I really enjoyed the chapter where Dunn and her husband put a little extra effort into their sex lives. Without giving away too much detail, they agree to increase their eye contact, nonsexual touch, and ultimately engage in a “sexperiment” for seven days. Hearing the effort that was put in each day and the positive result they got to on day seven has made me think about intimacy and sex differently. Yes, we are parents, but we are human beings first, and sex and intimacy are normal needs to have. How we have those needs met will differ but learning that about your spouse and making time for them in that way is all a part of marriage.

 

 

Anger often isn’t the true feeling

Sometimes when our spouse asks us what’s wrong, we quickly respond with “I’m angry with you,” and while that feels true at the moment, there is often something much more real and concrete going on underneath those feelings.

Jancee decided to pay a very steep $800 for five hours to take her husband to one of the best couples counselors in Boston, Terry Real. Real’s (no pun intended) cutthroat approach to helping them get to the root of their problems and see the true meaning behind their feelings was the most insightful part of this book for me. When talking about anger in the relationship Real said: “Humiliating and ridiculing have no place whatsoever in a healthy relationship. There’s a world of difference between assertively standing up for yourself and aggressively pulling him down.” He concludes by saying, “[S]tarting today, you have to tell him what he could do to make you feel better by using the phrase ‘What I’d like you to do now is…’ rather than just pounding him into the ground.”

When I was reading this, I realized that my anger and resentment were often more about feeling overwhelmed by all my responsibilities and needing more help around the house. Not getting (and truthfully, not asking for) that help would build up over time until I became what I like to refer to as a shaken pop bottle that is about to explode. 

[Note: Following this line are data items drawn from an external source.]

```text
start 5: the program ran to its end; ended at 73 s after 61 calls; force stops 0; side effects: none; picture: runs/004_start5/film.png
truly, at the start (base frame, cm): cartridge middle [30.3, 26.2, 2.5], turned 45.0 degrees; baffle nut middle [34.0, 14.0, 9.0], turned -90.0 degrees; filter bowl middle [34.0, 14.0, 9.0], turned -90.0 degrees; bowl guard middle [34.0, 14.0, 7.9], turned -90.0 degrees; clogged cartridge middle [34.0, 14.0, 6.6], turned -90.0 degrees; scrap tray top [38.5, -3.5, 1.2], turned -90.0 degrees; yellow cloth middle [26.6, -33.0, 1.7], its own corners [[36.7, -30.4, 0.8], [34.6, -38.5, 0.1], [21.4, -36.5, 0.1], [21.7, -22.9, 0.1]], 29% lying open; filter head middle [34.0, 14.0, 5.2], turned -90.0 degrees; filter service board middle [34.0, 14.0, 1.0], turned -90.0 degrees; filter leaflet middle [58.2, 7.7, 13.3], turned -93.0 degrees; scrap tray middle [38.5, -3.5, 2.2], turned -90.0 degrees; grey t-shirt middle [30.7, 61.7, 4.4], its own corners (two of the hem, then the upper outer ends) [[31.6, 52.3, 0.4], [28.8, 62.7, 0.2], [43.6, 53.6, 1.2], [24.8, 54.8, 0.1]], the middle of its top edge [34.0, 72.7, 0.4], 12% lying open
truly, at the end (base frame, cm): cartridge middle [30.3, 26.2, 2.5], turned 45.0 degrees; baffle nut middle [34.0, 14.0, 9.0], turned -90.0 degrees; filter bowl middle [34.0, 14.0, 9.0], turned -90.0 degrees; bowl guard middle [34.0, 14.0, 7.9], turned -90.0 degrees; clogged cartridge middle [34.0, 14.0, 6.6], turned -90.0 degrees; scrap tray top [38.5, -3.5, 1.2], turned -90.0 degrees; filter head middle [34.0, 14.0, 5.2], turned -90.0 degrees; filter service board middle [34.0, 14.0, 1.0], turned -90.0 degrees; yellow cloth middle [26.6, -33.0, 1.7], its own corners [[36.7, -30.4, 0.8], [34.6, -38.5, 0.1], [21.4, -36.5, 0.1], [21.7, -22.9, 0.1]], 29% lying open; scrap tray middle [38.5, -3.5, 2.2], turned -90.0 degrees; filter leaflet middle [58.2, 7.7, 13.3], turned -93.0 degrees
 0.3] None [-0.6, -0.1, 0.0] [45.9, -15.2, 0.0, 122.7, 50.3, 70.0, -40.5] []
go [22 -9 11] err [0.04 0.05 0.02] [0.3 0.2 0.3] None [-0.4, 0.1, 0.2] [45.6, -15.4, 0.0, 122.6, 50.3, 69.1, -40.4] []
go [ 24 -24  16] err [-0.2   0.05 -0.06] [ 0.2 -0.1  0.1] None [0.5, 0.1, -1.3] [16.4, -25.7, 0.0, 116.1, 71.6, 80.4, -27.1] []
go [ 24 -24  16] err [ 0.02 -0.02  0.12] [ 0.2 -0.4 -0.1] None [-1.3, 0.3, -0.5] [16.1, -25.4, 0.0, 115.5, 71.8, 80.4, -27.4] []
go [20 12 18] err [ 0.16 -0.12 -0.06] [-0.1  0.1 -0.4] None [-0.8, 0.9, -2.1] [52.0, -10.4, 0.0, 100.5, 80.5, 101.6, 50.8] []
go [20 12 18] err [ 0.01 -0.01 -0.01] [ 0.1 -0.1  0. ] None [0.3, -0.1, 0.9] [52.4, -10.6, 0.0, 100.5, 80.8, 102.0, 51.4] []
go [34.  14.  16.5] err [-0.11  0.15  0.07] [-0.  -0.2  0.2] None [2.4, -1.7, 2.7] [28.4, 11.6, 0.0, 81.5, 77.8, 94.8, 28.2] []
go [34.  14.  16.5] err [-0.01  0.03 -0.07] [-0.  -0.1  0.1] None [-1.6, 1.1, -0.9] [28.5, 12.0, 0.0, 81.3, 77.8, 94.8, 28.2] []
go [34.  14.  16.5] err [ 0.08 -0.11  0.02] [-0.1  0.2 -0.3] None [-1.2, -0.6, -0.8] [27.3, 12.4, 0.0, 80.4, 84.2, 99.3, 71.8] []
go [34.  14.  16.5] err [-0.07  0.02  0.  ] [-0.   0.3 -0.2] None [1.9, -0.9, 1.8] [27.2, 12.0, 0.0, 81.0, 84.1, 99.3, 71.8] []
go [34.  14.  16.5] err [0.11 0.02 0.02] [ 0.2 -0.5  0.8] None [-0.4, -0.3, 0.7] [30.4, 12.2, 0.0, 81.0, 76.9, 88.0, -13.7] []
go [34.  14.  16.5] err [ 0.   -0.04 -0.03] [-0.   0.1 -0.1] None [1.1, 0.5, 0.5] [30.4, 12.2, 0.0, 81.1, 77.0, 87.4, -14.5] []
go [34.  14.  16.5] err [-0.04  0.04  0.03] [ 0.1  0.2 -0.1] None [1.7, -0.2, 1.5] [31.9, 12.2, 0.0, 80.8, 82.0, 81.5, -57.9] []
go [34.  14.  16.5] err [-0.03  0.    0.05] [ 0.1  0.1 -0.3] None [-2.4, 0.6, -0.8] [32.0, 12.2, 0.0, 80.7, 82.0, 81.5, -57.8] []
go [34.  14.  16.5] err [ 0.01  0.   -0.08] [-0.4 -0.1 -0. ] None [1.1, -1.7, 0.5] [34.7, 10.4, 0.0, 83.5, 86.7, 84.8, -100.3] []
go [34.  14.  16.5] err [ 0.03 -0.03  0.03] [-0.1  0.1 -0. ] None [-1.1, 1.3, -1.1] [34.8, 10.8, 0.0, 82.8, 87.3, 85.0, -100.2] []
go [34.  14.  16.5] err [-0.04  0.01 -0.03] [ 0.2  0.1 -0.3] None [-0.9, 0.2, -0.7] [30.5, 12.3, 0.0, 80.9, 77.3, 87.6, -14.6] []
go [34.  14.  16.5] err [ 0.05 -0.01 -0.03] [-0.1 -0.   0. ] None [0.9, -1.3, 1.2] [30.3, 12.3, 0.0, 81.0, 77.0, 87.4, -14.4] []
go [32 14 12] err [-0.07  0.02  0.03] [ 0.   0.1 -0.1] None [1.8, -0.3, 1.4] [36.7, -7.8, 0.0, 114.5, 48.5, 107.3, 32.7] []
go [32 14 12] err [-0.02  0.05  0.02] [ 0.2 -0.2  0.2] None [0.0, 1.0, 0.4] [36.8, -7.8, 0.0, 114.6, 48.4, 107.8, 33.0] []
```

What Real talks about in this chapter ultimately boils down to seeing who our partners truly are and choosing to be vulnerable and ask for help from the heart. It may not seem like it, but when your spouse sends you a text saying, “What’s for dinner tonight?” (as you’re busy wrangling the kids and have a million other things on your mind), remember they’d likely be more willing to help out if they truly understood what the lack of help is doing to your overall happiness.

If you’re on the brink of hating your spouse now that kids are involved, know that you’re not alone. At one time or another, we’ve all been there—some of us more than we’d like to outwardly admit. Do yourself a favor and get your hands on this book; you’ll likely learn a thing or two that will improve your circumstance. And if nothing else, you’ll have fun laughing at Dunn’s honest truths about her love life.